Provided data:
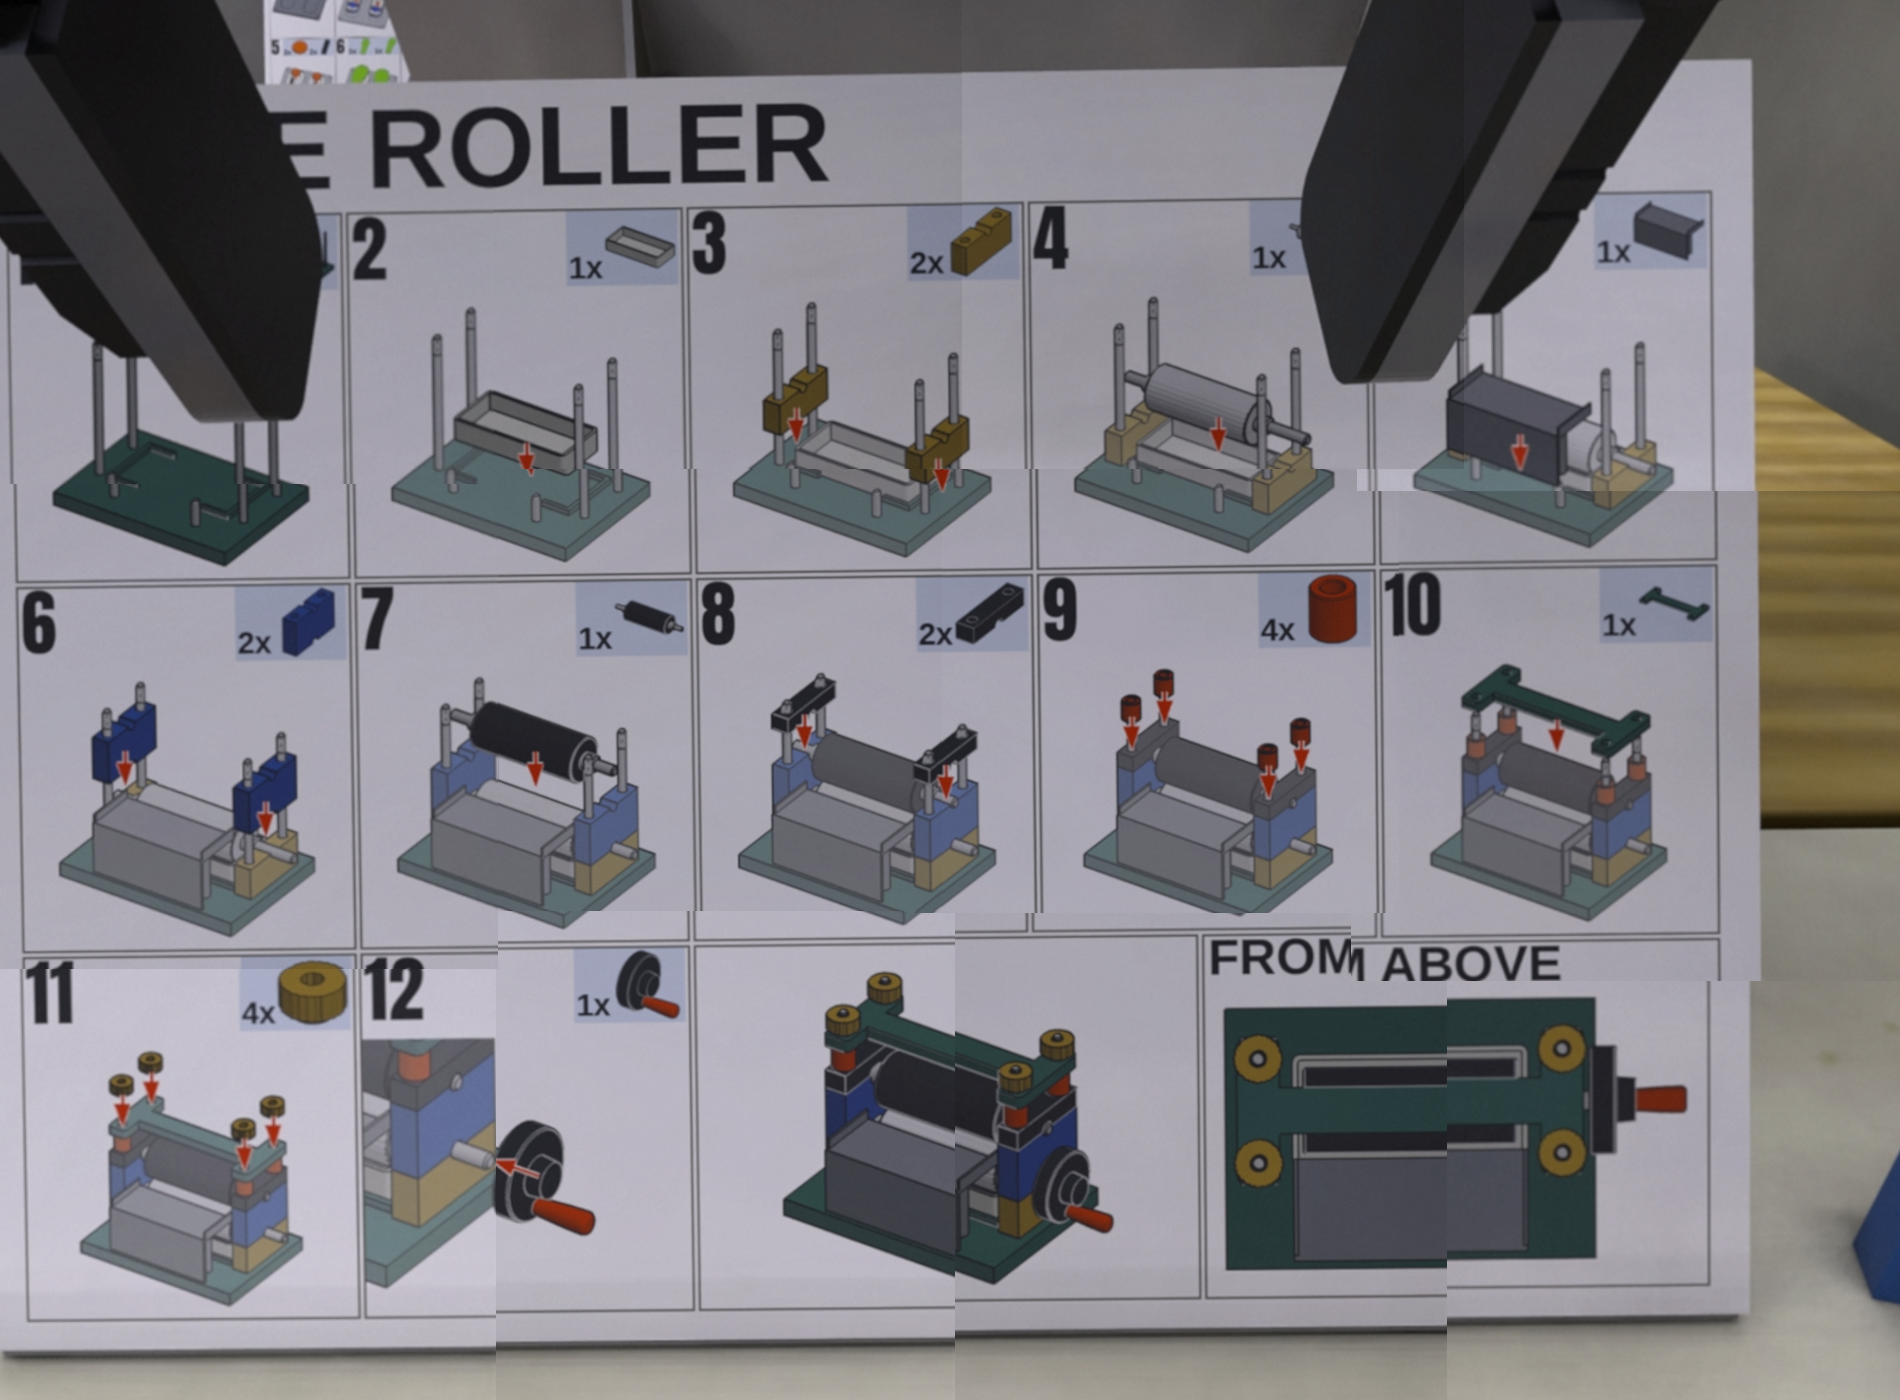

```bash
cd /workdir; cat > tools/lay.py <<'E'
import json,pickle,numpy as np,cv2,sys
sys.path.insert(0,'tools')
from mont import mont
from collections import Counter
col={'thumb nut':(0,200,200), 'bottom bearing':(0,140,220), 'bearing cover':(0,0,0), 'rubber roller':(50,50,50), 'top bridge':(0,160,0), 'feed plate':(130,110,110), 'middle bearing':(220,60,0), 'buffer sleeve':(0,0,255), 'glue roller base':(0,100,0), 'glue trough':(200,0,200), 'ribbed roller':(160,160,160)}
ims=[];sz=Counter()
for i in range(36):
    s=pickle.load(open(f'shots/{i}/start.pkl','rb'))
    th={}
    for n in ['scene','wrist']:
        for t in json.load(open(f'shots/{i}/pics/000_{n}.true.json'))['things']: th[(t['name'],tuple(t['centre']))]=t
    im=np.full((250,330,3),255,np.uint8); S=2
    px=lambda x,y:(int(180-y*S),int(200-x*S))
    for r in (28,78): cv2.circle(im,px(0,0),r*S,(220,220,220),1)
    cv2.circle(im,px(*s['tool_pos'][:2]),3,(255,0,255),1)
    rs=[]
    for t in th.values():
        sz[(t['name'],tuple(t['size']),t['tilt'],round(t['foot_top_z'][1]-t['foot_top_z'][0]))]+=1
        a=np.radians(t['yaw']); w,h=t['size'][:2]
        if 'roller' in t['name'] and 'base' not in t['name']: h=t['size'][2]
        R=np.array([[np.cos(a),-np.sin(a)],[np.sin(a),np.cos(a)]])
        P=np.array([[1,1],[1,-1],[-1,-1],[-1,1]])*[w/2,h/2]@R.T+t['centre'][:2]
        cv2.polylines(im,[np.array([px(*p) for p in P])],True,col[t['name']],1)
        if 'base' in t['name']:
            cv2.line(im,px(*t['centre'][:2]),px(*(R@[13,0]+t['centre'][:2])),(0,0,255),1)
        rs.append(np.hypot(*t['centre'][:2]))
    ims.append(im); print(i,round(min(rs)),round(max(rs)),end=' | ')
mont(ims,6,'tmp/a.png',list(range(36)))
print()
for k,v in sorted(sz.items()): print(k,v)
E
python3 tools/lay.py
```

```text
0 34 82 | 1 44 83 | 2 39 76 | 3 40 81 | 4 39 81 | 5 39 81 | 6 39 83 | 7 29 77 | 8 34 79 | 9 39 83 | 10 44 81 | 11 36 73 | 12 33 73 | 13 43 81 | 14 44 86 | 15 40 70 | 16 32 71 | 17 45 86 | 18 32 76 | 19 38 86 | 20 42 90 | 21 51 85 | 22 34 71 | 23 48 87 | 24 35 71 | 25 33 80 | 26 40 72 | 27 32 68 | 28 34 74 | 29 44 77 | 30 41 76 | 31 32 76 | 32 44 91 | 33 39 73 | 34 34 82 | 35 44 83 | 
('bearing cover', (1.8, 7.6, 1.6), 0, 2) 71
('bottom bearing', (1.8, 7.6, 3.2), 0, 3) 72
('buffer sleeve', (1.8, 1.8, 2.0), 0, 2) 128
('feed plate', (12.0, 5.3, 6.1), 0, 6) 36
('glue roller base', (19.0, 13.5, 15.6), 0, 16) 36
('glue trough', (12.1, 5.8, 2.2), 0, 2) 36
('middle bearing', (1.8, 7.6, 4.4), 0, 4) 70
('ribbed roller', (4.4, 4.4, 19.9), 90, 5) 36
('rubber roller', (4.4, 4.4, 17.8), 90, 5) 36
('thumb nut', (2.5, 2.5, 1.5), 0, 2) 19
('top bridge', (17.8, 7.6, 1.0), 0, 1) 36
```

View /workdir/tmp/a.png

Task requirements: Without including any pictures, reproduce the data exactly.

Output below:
```bash
cd /workdir; cat > tools/lay.py <<'E'
import json,pickle,numpy as np,cv2,sys
sys.path.insert(0,'tools')
from mont import mont
from collections import Counter
col={'thumb nut':(0,200,200), 'bottom bearing':(0,140,220), 'bearing cover':(0,0,0), 'rubber roller':(50,50,50), 'top bridge':(0,160,0), 'feed plate':(130,110,110), 'middle bearing':(220,60,0), 'buffer sleeve':(0,0,255), 'glue roller base':(0,100,0), 'glue trough':(200,0,200), 'ribbed roller':(160,160,160)}
ims=[];sz=Counter()
for i in range(36):
    s=pickle.load(open(f'shots/{i}/start.pkl','rb'))
    th={}
    for n in ['scene','wrist']:
        for t in json.load(open(f'shots/{i}/pics/000_{n}.true.json'))['things']: th[(t['name'],tuple(t['centre']))]=t
    im=np.full((250,330,3),255,np.uint8); S=2
    px=lambda x,y:(int(180-y*S),int(200-x*S))
    for r in (28,78): cv2.circle(im,px(0,0),r*S,(220,220,220),1)
    cv2.circle(im,px(*s['tool_pos'][:2]),3,(255,0,255),1)
    rs=[]
    for t in th.values():
        sz[(t['name'],tuple(t['size']),t['tilt'],round(t['foot_top_z'][1]-t['foot_top_z'][0]))]+=1
        a=np.radians(t['yaw']); w,h=t['size'][:2]
        if 'roller' in t['name'] and 'base' not in t['name']: h=t['size'][2]
        R=np.array([[np.cos(a),-np.sin(a)],[np.sin(a),np.cos(a)]])
        P=np.array([[1,1],[1,-1],[-1,-1],[-1,1]])*[w/2,h/2]@R.T+t['centre'][:2]
        cv2.polylines(im,[np.array([px(*p) for p in P])],True,col[t['name']],1)
        if 'base' in t['name']:
            cv2.line(im,px(*t['centre'][:2]),px(*(R@[13,0]+t['centre'][:2])),(0,0,255),1)
        rs.append(np.hypot(*t['centre'][:2]))
    ims.append(im); print(i,round(min(rs)),round(max(rs)),end=' | ')
mont(ims,6,'tmp/a.png',list(range(36)))
print()
for k,v in sorted(sz.items()): print(k,v)
E
python3 tools/lay.py
```

```text
0 34 82 | 1 44 83 | 2 39 76 | 3 40 81 | 4 39 81 | 5 39 81 | 6 39 83 | 7 29 77 | 8 34 79 | 9 39 83 | 10 44 81 | 11 36 73 | 12 33 73 | 13 43 81 | 14 44 86 | 15 40 70 | 16 32 71 | 17 45 86 | 18 32 76 | 19 38 86 | 20 42 90 | 21 51 85 | 22 34 71 | 23 48 87 | 24 35 71 | 25 33 80 | 26 40 72 | 27 32 68 | 28 34 74 | 29 44 77 | 30 41 76 | 31 32 76 | 32 44 91 | 33 39 73 | 34 34 82 | 35 44 83 | 
('bearing cover', (1.8, 7.6, 1.6), 0, 2) 71
('bottom bearing', (1.8, 7.6, 3.2), 0, 3) 72
('buffer sleeve', (1.8, 1.8, 2.0), 0, 2) 128
('feed plate', (12.0, 5.3, 6.1), 0, 6) 36
('glue roller base', (19.0, 13.5, 15.6), 0, 16) 36
('glue trough', (12.1, 5.8, 2.2), 0, 2) 36
('middle bearing', (1.8, 7.6, 4.4), 0, 4) 70
('ribbed roller', (4.4, 4.4, 19.9), 90, 5) 36
('rubber roller', (4.4, 4.4, 17.8), 90, 5) 36
('thumb nut', (2.5, 2.5, 1.5), 0, 2) 19
('top bridge', (17.8, 7.6, 1.0), 0, 1) 36
```

View /workdir/tmp/a.png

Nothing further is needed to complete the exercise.